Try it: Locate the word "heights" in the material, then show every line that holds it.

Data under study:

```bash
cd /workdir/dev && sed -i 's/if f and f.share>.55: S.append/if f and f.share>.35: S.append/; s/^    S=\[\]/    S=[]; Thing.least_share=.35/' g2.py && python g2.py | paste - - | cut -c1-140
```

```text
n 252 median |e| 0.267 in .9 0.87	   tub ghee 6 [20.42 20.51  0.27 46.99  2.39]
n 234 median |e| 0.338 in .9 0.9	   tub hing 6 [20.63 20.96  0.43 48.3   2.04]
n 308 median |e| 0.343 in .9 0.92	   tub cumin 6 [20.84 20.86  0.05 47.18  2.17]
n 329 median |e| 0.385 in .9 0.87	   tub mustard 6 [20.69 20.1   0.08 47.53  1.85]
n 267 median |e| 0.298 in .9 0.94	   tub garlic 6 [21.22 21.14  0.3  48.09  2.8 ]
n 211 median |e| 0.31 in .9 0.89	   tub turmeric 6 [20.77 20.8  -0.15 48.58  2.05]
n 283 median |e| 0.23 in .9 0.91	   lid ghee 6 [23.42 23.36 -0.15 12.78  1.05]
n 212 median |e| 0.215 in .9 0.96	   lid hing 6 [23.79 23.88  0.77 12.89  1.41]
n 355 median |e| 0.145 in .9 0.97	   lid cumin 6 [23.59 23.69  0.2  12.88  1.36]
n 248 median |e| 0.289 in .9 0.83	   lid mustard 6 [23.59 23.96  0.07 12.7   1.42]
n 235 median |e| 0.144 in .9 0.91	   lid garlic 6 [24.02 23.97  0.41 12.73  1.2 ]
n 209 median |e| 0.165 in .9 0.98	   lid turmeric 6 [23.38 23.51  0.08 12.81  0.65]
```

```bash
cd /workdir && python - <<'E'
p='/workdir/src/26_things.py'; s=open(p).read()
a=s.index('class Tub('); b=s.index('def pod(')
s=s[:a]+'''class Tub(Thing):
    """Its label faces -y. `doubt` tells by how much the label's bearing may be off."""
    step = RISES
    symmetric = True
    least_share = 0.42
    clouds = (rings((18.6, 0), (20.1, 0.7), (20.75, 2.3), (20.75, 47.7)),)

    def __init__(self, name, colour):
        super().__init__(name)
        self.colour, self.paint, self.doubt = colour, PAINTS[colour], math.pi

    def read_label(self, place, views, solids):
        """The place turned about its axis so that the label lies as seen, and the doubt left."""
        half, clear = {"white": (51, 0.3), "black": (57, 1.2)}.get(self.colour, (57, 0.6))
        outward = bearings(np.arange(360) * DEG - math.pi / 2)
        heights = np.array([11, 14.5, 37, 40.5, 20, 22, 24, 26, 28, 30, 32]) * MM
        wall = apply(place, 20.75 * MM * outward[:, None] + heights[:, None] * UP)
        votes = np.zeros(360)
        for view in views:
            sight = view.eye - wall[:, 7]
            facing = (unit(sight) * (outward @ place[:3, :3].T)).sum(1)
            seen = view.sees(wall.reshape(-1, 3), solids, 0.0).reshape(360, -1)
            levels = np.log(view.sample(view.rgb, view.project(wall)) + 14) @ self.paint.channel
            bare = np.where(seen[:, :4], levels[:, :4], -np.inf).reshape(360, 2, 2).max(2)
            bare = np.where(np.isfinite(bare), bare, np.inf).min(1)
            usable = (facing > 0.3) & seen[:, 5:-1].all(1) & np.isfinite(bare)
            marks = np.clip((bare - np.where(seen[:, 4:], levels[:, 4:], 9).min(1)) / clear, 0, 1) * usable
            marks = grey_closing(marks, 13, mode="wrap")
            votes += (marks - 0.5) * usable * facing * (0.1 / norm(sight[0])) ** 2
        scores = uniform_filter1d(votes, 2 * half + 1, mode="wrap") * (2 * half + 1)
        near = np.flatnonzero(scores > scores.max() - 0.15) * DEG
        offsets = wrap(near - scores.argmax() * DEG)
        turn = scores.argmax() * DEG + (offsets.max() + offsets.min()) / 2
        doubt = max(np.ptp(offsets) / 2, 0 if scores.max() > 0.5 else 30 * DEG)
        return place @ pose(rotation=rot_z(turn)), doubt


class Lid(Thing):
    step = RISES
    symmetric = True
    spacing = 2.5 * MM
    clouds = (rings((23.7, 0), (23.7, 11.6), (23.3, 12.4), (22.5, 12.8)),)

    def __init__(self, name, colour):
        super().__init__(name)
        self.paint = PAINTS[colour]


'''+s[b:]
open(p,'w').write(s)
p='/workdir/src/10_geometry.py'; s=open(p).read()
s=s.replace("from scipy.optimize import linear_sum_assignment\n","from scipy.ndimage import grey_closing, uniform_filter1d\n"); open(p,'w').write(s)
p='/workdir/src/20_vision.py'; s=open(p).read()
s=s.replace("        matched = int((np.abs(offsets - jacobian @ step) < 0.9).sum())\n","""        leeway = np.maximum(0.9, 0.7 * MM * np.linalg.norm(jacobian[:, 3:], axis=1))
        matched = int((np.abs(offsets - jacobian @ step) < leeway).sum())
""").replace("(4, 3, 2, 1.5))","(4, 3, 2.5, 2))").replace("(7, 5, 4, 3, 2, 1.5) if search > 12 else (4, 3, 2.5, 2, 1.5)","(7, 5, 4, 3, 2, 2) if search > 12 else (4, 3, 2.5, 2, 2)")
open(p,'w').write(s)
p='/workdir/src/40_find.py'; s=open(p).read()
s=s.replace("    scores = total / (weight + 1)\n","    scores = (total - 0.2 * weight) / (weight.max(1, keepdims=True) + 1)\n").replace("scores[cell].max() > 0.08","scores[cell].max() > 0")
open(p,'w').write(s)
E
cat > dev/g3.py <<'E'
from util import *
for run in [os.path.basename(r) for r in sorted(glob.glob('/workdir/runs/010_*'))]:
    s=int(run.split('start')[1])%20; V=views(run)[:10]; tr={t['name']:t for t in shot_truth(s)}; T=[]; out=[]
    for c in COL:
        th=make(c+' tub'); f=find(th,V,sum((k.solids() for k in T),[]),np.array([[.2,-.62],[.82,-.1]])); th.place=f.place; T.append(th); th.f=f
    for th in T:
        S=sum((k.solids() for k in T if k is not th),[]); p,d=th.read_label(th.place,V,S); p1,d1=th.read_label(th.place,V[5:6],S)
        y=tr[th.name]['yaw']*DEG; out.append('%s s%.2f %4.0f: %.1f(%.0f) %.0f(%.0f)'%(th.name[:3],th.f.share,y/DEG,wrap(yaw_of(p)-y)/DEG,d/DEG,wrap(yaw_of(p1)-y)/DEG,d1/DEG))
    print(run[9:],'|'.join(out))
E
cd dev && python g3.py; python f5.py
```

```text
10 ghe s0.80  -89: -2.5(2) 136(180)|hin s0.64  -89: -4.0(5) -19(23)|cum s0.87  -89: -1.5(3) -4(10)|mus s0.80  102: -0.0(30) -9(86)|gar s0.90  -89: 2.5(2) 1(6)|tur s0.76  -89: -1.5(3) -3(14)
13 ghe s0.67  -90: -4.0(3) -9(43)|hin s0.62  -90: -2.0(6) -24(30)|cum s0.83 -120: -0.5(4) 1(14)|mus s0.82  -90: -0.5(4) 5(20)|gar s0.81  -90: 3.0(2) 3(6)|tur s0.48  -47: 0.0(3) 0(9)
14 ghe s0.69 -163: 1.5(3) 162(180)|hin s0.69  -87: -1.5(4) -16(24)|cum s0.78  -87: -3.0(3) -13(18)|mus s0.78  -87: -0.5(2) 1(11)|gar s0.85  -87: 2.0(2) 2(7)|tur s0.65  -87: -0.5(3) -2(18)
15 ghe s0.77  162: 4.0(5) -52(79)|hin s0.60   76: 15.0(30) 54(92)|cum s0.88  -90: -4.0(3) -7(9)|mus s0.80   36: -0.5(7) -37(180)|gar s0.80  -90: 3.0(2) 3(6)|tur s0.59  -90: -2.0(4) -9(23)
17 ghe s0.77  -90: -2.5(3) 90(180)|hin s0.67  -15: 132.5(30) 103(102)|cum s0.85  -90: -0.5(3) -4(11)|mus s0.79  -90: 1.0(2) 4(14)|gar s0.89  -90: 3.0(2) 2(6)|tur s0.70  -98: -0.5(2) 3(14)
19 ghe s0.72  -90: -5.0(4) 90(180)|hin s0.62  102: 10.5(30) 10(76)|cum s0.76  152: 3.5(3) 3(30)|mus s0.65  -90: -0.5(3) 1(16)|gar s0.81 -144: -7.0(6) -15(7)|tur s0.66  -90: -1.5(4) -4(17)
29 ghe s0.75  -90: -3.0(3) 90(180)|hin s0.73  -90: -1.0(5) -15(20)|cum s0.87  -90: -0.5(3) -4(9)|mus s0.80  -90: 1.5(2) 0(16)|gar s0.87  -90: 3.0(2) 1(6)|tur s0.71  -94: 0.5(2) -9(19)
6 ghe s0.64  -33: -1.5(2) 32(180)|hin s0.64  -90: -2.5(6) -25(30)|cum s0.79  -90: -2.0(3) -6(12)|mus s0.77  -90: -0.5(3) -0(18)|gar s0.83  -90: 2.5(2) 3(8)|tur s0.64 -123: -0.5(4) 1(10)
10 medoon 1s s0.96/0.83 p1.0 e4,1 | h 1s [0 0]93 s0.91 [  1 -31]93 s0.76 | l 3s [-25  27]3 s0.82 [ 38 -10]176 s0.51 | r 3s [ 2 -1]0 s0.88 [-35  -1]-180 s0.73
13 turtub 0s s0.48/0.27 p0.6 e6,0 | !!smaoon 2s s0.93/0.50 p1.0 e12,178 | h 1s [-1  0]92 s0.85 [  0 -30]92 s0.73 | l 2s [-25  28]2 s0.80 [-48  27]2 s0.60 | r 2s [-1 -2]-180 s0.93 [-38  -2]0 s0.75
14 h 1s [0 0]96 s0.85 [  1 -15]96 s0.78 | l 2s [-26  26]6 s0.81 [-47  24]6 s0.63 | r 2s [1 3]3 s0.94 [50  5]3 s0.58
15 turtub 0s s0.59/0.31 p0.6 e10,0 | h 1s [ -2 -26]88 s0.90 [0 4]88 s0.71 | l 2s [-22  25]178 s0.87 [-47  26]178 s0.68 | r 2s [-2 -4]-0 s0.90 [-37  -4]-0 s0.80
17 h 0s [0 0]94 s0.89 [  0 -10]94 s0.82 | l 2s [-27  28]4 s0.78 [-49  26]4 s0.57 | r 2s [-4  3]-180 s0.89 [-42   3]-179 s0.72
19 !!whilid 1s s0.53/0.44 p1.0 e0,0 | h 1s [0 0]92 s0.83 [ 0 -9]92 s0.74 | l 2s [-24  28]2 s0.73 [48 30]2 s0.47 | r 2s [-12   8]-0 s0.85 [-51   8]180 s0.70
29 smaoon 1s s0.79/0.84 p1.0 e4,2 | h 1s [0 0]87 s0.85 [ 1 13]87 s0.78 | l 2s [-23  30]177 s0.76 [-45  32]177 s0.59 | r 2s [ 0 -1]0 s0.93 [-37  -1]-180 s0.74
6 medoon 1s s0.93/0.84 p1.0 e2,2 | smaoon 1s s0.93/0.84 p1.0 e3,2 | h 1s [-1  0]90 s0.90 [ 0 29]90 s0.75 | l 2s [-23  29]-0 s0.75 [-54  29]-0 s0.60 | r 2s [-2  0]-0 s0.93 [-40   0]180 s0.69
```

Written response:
        heights = np.array([11, 14.5, 37, 40.5, 20, 22, 24, 26, 28, 30, 32]) * MM
        wall = apply(place, 20.75 * MM * outward[:, None] + heights[:, None] * UP)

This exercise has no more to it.